The caution reflected Nintendo’s concern that there be enough demand for video games before it plunged into the American market; it also wanted time to develop the type of quality software games that held players’ interest. To do this, Nintendo drew on 34 software companies to make the games, which were carefully scrutinized before being manufactured.
Meanwhile, Atari, an American company which had led the home video-game boom in the early 1980’s, and Sega, another industry player that had entered the market later, fell to a distant second and third place, respectively, in the market. The software is incompatible: one cannot play an Atari game on a Nintendo player deck. And at this point, by far the greatest number of games – and the highest-quality ones, most children say – are made by Nintendo, making it the system of choice.
Nintendo (the name in Japanese means ”you work hard but, in the end, it’s in heaven’s hands”) started making hand-held computer games in Japan in 1970. It began manufacturing the ”Famicom” home video-game system in Japan in 1983, and it was a quick success; it has sold 13 million units to date. WHAT sets Nintendo apart from the rest – on both sides of the Pacific Ocean – is its games. They come in essentially two types: sports games, including golf, football, baseball, boxing, and track and field, and adventure games, in which players guide a video character through various perils – through underworlds and overworlds filled with castles and dungeons with trap doors and secret passageways, over lava pools and past fire-breathing dragons and demons.
The games challenge the players’ manual dexterity in dodging missiles and other attacking enemies, and the tricks and traps found throughout the intricate fantasy domains require cleverness and memory to master.
In Japan, after the Famicom system became popular, two independent publishers there successfully printed glossy subscription magazines for Nintendo users, filled with tips and information on the games.

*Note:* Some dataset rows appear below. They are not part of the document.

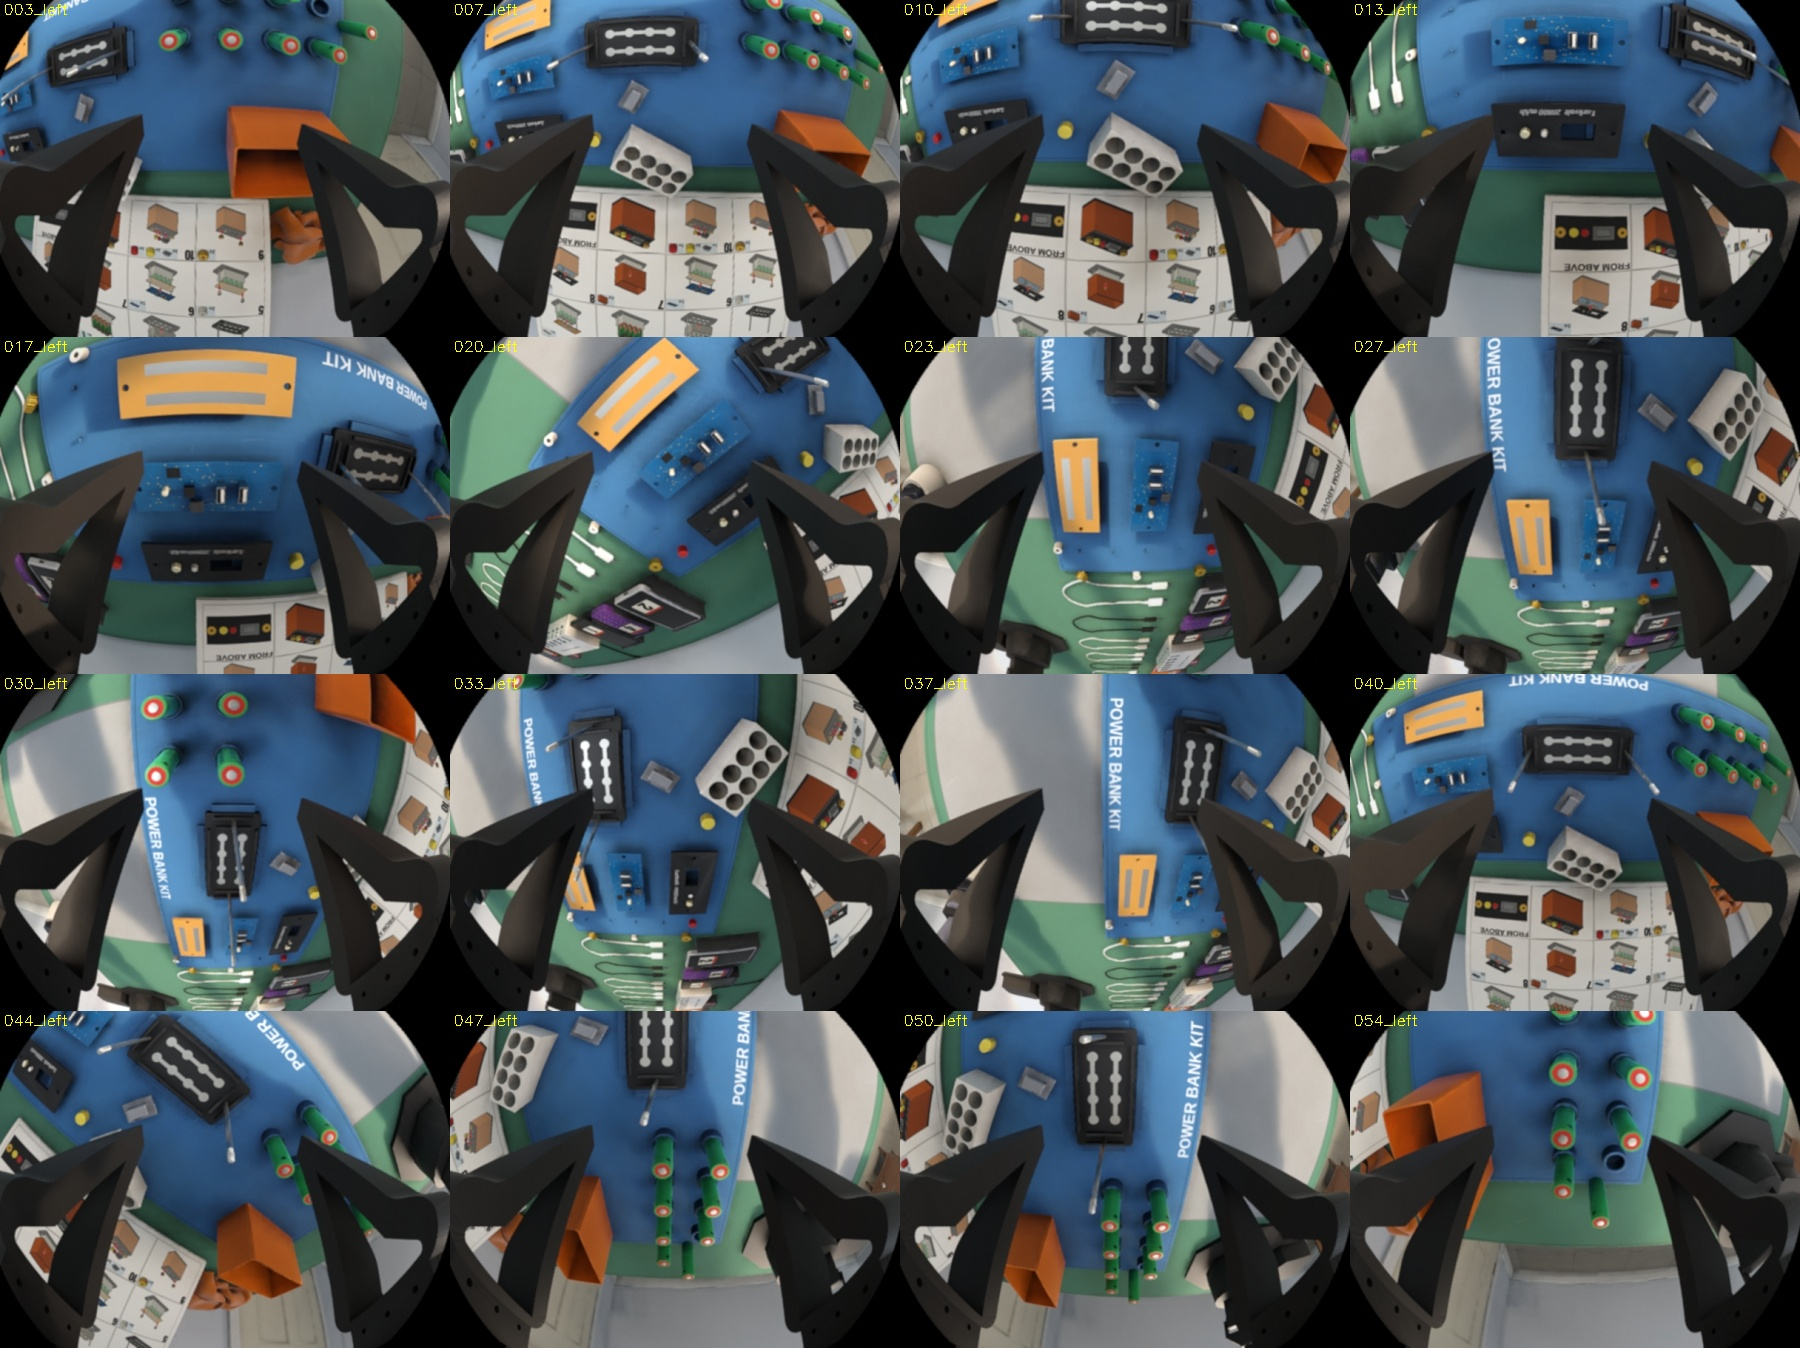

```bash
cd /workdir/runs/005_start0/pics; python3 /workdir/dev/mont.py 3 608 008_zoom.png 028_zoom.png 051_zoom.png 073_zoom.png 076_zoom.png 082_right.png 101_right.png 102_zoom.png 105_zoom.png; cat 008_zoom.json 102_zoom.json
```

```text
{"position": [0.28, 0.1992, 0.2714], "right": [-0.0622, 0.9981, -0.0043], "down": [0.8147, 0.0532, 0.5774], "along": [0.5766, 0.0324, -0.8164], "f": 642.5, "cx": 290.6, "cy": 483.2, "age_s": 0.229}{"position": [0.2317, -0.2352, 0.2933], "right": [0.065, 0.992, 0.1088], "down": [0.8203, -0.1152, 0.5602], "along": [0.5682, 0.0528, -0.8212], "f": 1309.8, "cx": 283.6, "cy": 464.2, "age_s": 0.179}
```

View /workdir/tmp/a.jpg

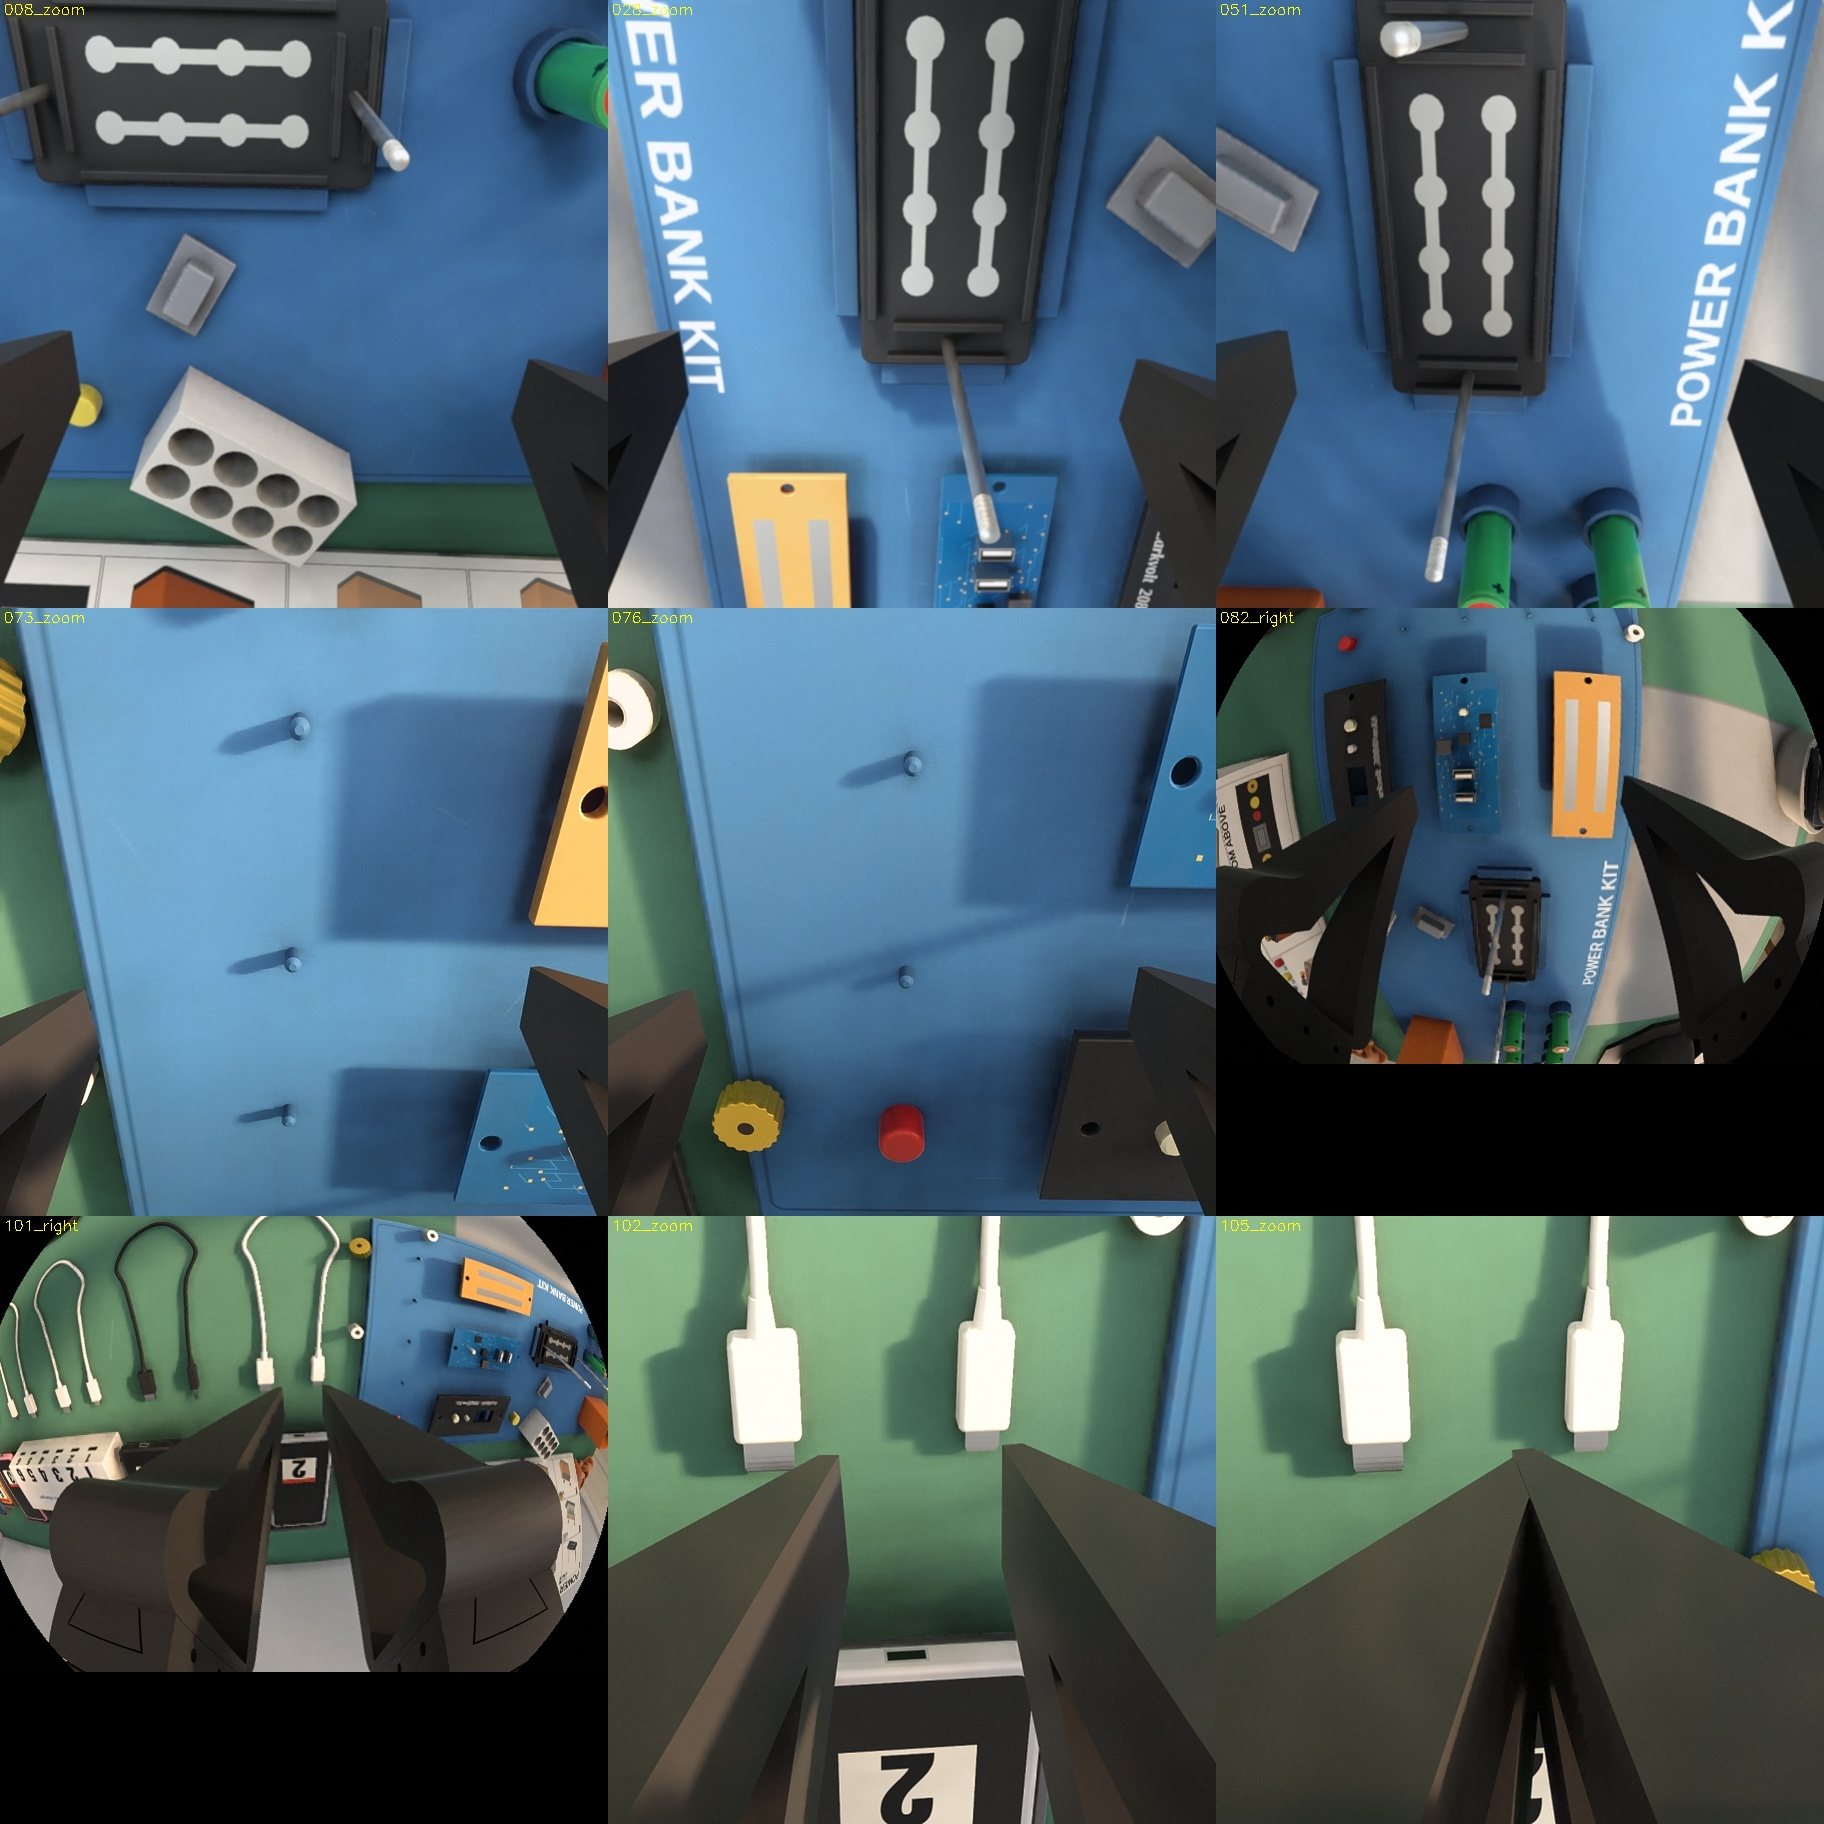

In America, Nintendo emulated that success with its own bi-monthly magazine, produced by writers and editors in both the U.S. and Japan. Entitled ”Nintendo Power,” it sells for $15 for six issues to any purchaser of a Nintendo system. With a circulation of around one million paid subscribers, Nintendo Power Magazine is now one of the largest children’s magazines in the country.
What’s more, the company has established a telephone hotline in Redmond, Wash., which is manned by 60 Nintendo adult ”game counselors,” who answer 50,000 calls and 14,000 letters a week from stumped players.
”We perpetuate Nintendo mania through these customer services,” explained William White Jr., director of public relations at Nintendo U.S.A. ”Game software is the key.”
Indeed, Nintendo uses larger memory chips than have ever been used before in video games – up to three million bits of information, compared with 8,000 bits used in many early-generation video games.
Occasional shortages of computer memory chips have limited production of some highly popular Nintendo games, causing an outcry among retailers and frustrated players. But the company carefully monitors sales, putting out new titles and pulling slow sellers. It generally prefers to undersupply stores than to oversupply them. Meanwhile, kids seem to find the scarcity of the game, and the marathon phone calls to find a store that has them, as challenging as the games.
”You want to find out what happens at the end, and when you do, you tell all your friends you did it,” explained Peter Gambardella of Staten Island, N.Y., who plays between two and three hours of Nintendo a day.
”I play right after school and at night,” he said, adding ”I play until I get tired and fall asleep, or until I can’t stand it anymore because I keep losing.”